Stellar (XLM) remained under pressure on Tuesday despite a slow recovery following last week’s market correction.
The weak crustal pattern and mixed signals suggest that the recent gains may be a correction rather than a sustained evolution.
Market data shows that traders continue to be biased, which encourages caution in both stocks.
Stock markets show growing bearish sentiment
Latest derivatives from CoinGlass it shows that traders are becoming increasingly pessimistic. XLM’s long-short ratio fell to 0.73 on Tuesday, nearing its lowest reading in more than a month.
A ratio below 1 indicates that the short positions outweigh the long positions, indicating expectations of further price declines.
The bearish bias is also reflected in currency prices. XLM’s stock price fluctuated on Monday and continued to decline on Tuesday.
Inexpensive funds show that short sellers are paying off long positions, a sign that traders are increasingly willing to go lower.
CryptoQuant’s market summary shows mixed but slightly negative sentiment on XLM. The data shows rising activity in both the futures and futures markets, with an increase in sellers and buying controls.
While the rise in purchasing activity may seem positive, market overheating often leads to short-term pullbacks, reducing the likelihood of a sustainable recovery.

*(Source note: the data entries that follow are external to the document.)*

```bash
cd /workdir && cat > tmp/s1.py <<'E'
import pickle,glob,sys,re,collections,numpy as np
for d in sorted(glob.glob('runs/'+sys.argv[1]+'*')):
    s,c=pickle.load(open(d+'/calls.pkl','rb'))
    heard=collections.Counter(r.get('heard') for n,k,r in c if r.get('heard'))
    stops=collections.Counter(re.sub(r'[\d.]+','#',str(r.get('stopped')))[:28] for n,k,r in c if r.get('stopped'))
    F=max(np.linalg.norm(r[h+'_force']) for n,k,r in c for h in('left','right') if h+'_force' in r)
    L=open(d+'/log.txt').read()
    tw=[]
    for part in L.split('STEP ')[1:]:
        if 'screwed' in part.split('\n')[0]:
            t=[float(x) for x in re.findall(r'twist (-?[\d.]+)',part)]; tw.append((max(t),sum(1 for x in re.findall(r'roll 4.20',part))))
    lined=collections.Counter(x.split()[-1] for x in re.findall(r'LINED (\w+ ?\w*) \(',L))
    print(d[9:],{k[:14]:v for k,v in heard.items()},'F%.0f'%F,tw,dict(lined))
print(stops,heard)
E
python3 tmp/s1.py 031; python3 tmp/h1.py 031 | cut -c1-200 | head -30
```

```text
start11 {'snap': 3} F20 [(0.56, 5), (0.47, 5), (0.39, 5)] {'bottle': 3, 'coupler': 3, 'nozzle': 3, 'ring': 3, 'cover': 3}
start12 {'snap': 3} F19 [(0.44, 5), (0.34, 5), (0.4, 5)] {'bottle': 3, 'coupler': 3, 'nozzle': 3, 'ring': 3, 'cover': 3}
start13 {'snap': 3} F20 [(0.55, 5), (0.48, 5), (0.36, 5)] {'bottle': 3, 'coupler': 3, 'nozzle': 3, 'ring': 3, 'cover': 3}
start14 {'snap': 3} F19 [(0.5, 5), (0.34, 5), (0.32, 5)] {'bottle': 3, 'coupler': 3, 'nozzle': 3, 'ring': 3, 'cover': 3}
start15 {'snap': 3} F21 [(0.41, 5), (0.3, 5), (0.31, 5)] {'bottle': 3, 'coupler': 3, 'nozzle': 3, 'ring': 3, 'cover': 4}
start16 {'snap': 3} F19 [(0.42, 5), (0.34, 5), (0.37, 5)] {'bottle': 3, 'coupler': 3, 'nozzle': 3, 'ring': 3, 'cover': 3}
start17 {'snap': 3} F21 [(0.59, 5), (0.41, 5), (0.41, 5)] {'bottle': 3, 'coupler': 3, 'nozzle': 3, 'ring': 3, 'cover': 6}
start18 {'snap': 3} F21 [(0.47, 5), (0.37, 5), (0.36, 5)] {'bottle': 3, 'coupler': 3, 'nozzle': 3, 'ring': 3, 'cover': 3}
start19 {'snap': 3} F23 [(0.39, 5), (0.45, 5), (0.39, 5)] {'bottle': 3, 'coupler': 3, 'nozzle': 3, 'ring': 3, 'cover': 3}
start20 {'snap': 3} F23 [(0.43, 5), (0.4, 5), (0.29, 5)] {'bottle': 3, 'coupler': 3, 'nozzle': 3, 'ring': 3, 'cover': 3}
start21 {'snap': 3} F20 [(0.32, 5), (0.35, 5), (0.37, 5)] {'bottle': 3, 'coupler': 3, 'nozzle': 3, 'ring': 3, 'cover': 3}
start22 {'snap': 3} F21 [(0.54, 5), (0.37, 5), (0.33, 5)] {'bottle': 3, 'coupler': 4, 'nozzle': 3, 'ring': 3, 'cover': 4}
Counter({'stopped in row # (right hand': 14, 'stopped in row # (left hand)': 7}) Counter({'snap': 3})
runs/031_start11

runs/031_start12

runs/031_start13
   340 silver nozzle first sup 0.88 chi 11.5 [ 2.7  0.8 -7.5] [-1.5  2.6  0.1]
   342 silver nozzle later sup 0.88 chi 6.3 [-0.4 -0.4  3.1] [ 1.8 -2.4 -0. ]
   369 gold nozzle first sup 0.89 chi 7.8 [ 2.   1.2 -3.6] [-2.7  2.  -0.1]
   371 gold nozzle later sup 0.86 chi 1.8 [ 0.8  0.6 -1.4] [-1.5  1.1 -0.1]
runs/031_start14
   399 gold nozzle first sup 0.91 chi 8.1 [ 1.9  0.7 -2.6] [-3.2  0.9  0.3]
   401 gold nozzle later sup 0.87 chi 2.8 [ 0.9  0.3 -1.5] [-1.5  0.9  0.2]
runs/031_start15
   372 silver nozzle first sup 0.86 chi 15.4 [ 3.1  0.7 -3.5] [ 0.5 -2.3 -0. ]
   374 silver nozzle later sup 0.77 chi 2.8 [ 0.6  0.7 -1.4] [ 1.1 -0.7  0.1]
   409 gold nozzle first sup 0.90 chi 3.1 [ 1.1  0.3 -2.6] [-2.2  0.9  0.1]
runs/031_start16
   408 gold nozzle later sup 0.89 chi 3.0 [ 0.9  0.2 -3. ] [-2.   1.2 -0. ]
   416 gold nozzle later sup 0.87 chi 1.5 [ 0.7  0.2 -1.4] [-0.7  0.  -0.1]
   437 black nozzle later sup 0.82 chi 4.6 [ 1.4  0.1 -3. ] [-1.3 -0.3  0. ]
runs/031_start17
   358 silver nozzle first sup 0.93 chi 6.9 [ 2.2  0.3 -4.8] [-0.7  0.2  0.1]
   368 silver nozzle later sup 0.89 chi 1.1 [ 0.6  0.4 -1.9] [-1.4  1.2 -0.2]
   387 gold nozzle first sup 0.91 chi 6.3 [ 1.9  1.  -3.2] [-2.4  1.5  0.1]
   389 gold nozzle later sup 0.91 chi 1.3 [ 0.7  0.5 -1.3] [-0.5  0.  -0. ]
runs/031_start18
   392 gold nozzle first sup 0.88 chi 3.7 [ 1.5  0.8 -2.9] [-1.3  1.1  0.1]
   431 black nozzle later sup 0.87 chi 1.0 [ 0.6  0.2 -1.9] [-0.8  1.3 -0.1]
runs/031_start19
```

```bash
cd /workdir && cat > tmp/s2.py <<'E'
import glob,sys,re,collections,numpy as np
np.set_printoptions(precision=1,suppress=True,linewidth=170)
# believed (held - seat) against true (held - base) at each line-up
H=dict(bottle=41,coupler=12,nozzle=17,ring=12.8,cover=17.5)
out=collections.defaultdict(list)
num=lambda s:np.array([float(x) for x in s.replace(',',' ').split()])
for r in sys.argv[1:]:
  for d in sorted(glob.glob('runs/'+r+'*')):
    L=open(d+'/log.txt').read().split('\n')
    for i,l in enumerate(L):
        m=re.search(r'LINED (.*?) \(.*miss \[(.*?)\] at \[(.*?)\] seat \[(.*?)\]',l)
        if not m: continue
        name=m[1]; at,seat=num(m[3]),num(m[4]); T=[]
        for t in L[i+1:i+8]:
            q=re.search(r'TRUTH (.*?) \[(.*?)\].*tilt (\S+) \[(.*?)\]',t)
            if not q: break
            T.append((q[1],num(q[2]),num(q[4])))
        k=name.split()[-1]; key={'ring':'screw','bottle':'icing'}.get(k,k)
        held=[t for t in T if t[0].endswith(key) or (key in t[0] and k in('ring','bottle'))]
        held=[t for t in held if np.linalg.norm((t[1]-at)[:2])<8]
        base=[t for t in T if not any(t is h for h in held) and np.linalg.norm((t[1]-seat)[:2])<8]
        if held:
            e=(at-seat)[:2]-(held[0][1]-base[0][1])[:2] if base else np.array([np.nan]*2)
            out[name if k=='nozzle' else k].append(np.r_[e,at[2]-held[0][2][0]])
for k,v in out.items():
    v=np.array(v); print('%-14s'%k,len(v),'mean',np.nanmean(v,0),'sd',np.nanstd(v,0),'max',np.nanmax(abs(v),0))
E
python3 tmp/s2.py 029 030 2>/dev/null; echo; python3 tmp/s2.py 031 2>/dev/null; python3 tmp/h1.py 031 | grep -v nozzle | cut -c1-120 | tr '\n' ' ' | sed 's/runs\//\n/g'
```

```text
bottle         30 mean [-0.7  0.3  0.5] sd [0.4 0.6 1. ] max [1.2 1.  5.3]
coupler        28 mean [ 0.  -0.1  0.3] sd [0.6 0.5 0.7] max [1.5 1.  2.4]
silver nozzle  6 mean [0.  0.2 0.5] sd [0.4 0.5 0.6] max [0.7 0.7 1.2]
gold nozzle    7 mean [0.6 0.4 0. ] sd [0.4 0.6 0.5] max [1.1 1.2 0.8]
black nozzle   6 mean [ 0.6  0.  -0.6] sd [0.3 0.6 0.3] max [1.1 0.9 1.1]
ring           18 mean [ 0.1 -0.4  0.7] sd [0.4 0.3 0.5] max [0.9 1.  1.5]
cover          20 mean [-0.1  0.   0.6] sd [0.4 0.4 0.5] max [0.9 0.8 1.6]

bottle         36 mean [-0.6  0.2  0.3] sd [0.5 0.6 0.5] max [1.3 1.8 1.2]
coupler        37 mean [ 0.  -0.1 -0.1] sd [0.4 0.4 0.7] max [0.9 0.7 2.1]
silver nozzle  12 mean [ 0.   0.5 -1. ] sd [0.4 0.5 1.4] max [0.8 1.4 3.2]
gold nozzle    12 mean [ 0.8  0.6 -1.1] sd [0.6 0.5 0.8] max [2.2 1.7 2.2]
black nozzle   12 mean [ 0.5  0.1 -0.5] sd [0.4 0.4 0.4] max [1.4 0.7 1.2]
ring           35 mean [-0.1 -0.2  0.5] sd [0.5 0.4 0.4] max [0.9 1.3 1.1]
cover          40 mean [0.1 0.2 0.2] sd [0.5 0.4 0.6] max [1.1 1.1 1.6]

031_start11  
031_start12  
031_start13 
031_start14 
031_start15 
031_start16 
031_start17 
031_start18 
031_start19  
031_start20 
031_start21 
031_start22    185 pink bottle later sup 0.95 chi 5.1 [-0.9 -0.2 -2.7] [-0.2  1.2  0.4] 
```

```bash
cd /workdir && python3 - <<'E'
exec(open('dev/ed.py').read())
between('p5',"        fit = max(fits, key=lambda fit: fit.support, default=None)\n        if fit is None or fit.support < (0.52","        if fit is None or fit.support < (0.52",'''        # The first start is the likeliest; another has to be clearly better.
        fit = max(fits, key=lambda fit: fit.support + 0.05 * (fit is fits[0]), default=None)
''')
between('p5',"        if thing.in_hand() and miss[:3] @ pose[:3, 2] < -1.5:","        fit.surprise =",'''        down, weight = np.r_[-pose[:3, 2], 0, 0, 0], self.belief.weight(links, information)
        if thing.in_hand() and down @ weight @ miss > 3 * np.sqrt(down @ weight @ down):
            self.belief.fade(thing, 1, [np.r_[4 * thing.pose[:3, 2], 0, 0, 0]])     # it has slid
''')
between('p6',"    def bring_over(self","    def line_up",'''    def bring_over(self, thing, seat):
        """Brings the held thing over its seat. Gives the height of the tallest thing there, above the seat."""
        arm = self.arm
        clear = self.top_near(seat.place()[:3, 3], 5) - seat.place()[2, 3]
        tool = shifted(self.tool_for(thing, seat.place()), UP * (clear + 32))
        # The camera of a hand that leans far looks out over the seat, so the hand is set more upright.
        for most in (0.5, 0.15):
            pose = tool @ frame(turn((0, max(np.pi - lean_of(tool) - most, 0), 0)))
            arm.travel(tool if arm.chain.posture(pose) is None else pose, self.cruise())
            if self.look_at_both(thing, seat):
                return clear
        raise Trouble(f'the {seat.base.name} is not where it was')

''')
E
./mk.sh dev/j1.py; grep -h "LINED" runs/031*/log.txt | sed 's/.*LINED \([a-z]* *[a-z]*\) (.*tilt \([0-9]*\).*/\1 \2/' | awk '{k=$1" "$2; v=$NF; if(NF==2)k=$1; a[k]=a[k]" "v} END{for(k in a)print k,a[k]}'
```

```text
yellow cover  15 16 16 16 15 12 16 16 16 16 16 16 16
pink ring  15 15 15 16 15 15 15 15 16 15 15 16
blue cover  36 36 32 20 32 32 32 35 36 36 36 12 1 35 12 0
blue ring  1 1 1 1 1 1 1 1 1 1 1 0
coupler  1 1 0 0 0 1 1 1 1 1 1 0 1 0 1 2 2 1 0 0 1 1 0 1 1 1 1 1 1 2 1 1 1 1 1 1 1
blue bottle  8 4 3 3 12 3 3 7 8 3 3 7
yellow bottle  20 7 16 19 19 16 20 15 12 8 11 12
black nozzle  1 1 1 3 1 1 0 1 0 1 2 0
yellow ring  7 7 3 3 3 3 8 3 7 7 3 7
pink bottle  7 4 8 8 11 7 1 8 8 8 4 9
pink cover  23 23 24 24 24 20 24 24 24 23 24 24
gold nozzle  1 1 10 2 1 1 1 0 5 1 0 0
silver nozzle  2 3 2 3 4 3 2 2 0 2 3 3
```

Stellar price prediction: Momentum is starting to fade
Stellar is trading near $0.195 on Tuesday, holding above the 50- and 100-day EMA at $0.182 and $0.179, respectively.
Although this placement supports the neutral position to some extent, XLM continues to meet the 200-day EMA near $0.198.
Technical indicators show that momentum is cooling. The RSI is close to 45, indicating that the market is positive. The MACD has dipped below the zero line, indicating weakening bullishness and raising the risk of further moves if buyers fail to regain control.
If the rally resumes, the long-term resistance is at the 200-day EMA at $0.198, with the next target at $0.226.

However, if the sellers continue to dominate, the initial support is seen at $0.185, with the next level at the 50-day EMA at $0.182.
A daily candle that closes below these levels would indicate the lower areas at $1.79 and $1.43.